School's Out for Old Kennedy-King College Campus

 

 

(photos by Lee Bey) 
As soon as this week, they'll start boarding up and closing off the old Kennedy-King College. The concrete behemoth that has pounced over 69th and Wentworth for 35 years has been replaced by a new campus at 63rd and Halsted that officially opens July 18.

I took a stroll around the abandoned campus. I was awestruck by the power and confidence of the design--not to mention the buildings sheer size. When I was a child in the 1970s, buildings like these were new--and they always seemed to promise new things, such as closed-circuit television classes. Seeing one at the end of its lifecycle was sobering.

 

Built for $31.1 million, Kennedy King College was the height of modernity when it was completed in 1972. In 1970, the Chicago chapter of the American Institute of Architects bestowed a certificate of merit upon the yet-to-built campus, praising it for the openness of its design.  The building's original 50,000 volume library, swimming pool, daycare center, 500-seat theater and internal gardens and plazas were all originally designed to be shared with the surrounding community. The college's TV station, radio station (WKKC) and even the way the massive building opens at center to allow Wentworth Avenue to pass beneath were all planned as a welcoming gestures to the neighborhood and the surrounding area.

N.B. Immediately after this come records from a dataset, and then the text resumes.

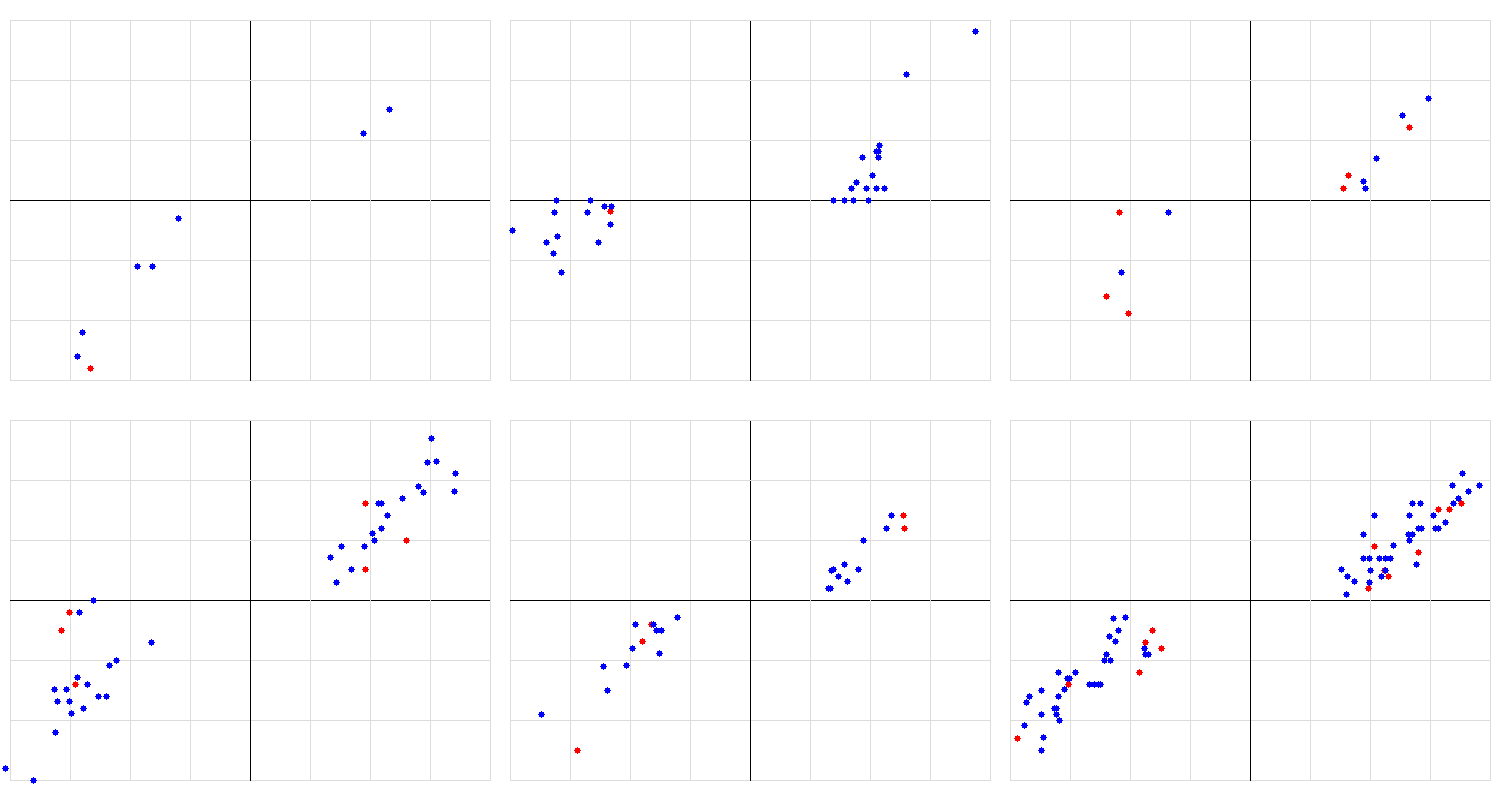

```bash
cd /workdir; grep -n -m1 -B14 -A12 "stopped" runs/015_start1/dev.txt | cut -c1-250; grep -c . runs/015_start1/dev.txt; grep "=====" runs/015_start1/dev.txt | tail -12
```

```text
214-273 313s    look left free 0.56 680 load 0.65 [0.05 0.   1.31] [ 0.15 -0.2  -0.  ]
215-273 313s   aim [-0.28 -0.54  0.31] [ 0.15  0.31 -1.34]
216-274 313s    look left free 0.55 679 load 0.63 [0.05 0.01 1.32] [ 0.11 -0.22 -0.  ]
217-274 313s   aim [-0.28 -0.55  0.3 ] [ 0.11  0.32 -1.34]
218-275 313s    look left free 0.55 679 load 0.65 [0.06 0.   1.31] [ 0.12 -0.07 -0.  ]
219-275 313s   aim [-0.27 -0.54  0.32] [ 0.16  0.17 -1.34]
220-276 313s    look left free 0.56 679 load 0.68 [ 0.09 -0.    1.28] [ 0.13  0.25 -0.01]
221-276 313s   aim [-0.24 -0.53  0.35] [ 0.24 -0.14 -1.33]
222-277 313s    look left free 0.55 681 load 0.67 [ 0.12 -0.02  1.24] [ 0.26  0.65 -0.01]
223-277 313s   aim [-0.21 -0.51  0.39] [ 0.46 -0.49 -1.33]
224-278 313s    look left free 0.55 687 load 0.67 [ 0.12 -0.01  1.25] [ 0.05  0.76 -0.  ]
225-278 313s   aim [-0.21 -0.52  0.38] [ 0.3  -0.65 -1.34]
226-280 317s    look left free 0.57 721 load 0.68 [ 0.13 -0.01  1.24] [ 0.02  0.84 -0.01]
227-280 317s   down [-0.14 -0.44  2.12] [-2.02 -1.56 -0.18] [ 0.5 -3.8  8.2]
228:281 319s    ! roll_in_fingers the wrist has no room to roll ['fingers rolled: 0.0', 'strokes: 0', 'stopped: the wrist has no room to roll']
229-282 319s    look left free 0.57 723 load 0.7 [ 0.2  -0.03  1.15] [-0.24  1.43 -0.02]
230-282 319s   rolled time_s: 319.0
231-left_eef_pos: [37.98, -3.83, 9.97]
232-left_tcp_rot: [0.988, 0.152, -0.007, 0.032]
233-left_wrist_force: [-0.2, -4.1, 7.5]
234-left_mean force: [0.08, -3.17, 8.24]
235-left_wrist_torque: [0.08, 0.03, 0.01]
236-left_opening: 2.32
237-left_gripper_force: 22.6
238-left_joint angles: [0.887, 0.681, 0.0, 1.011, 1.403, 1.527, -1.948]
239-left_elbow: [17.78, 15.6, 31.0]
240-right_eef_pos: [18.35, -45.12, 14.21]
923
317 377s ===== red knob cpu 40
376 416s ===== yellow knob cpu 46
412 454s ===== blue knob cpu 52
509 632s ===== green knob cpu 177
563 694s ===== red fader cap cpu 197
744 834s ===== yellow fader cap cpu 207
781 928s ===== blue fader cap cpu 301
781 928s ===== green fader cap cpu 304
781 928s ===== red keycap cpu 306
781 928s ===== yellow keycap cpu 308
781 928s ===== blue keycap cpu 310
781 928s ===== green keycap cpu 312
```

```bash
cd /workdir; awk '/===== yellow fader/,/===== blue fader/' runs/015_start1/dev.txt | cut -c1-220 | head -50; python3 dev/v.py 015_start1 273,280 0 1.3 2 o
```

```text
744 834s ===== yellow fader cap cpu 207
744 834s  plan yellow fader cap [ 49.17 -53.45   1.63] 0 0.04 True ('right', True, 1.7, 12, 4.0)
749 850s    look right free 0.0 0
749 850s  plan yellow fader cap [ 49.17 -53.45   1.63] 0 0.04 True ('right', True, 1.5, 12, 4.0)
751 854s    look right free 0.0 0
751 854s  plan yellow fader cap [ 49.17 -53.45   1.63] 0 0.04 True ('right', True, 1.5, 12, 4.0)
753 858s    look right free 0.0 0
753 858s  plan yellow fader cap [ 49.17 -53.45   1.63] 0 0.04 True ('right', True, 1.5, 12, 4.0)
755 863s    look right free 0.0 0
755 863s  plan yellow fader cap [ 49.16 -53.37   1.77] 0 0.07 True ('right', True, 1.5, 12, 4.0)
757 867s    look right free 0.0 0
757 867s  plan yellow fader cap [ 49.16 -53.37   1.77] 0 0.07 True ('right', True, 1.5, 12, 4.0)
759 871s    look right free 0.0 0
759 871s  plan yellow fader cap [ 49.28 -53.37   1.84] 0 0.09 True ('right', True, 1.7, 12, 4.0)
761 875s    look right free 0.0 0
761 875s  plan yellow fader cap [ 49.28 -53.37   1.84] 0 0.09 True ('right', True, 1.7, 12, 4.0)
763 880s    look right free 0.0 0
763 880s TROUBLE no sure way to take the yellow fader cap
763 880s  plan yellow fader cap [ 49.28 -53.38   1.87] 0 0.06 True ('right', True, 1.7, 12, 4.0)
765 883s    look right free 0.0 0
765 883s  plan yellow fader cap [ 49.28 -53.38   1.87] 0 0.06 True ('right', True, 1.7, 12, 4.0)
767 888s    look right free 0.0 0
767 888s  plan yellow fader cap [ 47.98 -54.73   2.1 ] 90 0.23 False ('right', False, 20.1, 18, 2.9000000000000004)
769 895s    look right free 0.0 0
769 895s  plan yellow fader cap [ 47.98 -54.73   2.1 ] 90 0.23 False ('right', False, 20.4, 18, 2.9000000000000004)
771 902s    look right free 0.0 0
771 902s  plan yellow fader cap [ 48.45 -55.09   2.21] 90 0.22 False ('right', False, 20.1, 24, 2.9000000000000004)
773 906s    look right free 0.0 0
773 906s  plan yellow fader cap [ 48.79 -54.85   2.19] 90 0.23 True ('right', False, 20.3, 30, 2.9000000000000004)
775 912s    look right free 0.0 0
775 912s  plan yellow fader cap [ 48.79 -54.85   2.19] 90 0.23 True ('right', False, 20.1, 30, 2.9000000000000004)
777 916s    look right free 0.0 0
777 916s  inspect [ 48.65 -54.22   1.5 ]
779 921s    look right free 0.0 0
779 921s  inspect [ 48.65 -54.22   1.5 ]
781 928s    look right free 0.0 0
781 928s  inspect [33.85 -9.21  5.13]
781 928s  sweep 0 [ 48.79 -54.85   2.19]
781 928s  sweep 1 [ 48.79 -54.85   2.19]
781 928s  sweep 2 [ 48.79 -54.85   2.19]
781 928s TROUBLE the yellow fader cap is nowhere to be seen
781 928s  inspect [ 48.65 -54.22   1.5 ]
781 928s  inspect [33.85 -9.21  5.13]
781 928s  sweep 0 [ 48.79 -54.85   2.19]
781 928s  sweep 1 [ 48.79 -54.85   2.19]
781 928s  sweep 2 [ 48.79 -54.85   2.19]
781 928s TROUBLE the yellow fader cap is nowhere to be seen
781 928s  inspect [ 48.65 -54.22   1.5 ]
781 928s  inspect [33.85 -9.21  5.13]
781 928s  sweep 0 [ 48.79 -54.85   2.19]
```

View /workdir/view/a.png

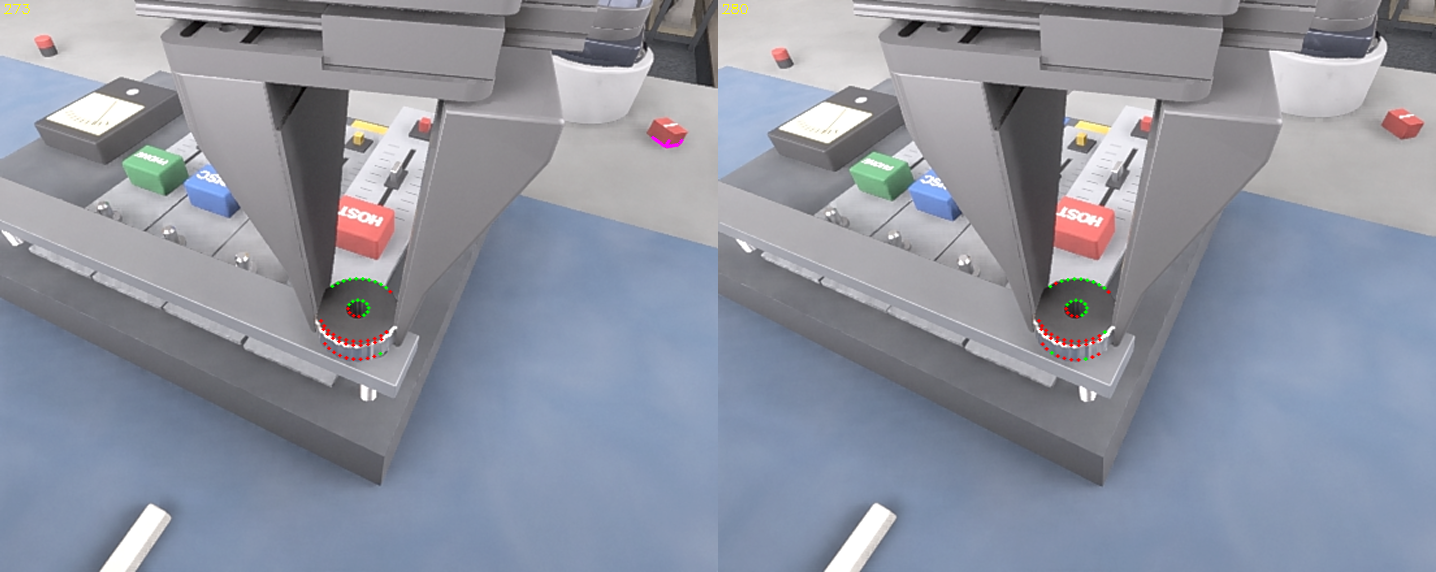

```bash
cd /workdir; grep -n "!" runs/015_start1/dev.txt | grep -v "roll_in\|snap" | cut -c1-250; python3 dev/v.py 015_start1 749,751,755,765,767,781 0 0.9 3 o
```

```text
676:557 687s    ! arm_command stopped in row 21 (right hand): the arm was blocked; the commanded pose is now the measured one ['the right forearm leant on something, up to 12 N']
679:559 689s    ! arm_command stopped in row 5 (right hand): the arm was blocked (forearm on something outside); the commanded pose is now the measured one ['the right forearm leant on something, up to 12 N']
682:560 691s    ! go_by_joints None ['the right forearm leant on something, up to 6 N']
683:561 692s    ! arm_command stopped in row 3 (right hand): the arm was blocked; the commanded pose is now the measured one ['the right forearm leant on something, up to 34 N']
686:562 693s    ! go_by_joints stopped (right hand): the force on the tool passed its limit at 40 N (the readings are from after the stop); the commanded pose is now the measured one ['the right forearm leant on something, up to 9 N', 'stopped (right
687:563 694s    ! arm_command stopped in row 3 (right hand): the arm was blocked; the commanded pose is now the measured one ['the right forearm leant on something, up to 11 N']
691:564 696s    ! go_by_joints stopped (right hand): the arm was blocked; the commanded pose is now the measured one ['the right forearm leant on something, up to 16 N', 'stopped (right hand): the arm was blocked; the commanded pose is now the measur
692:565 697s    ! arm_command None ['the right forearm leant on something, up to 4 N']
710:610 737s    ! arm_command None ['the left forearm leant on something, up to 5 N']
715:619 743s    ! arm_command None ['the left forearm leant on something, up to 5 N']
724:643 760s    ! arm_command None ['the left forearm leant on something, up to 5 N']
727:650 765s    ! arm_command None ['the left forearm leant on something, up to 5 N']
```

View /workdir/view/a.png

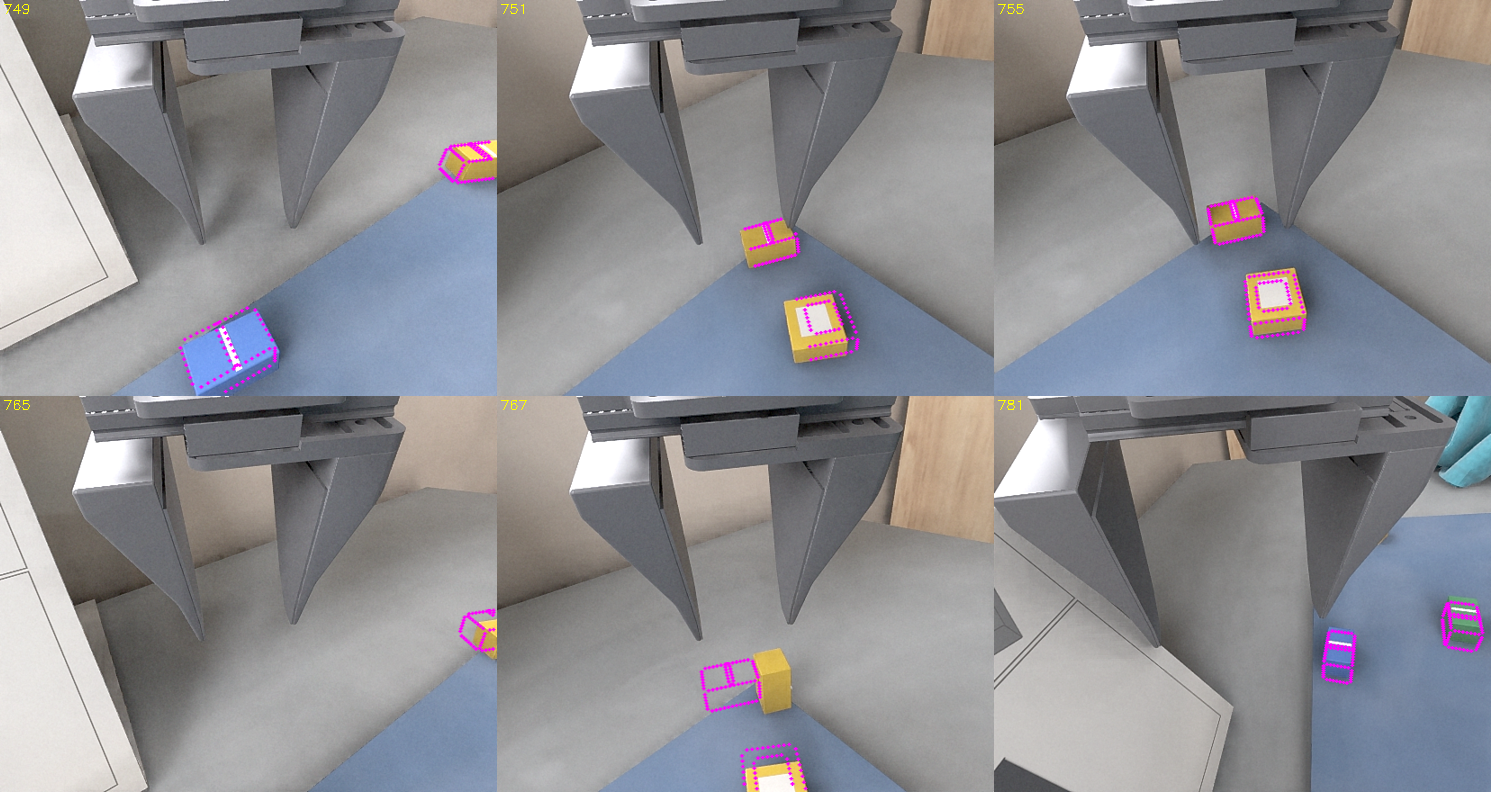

The design by the now-defunct architecture firm of Fitch, Larocca, Carrington & Jones is relentless. With its right angles and large panels of scored concrete, the building resembles the retaining walls of the Chicago Skyway.  Some parts are downright bleak and dystopian, such as this probably well-intentioned covered gathering space near the rear of the complex...

 

...and this open space above Wentworth Avenue. The concrete benches are not bad touches--to look at. Sitting on them is a bit uncomfortable, especially when the only view is an overgrown and ill-kept plaza.

 

(below) I like this, though:

 

The college that opened with much hope in 1972--the theater premiered with a production of Rodgers & Hammerstein's Allegro--wound up being a nightmare to secure and maintain. When I worked in the mayor's office, a City College official told me the building 26 different roof levels. "And they all leak," he said. There were long expanses of corridors that were not lined with classes--they were simply conduits to get people from one side of the building to another. Factor in years of deferred maintenance that is de rigeur with all public buildings and its easy to see why a new college was warranted.

There are no current plans to reuse the old building, although sources say the city Planning Department might be prepare documents to test the waters for potential developer interest in the 20-acre site. Until then, the Kennedy King stands alone and empty. Its only purpose now is to direct people to the new college a few miles away.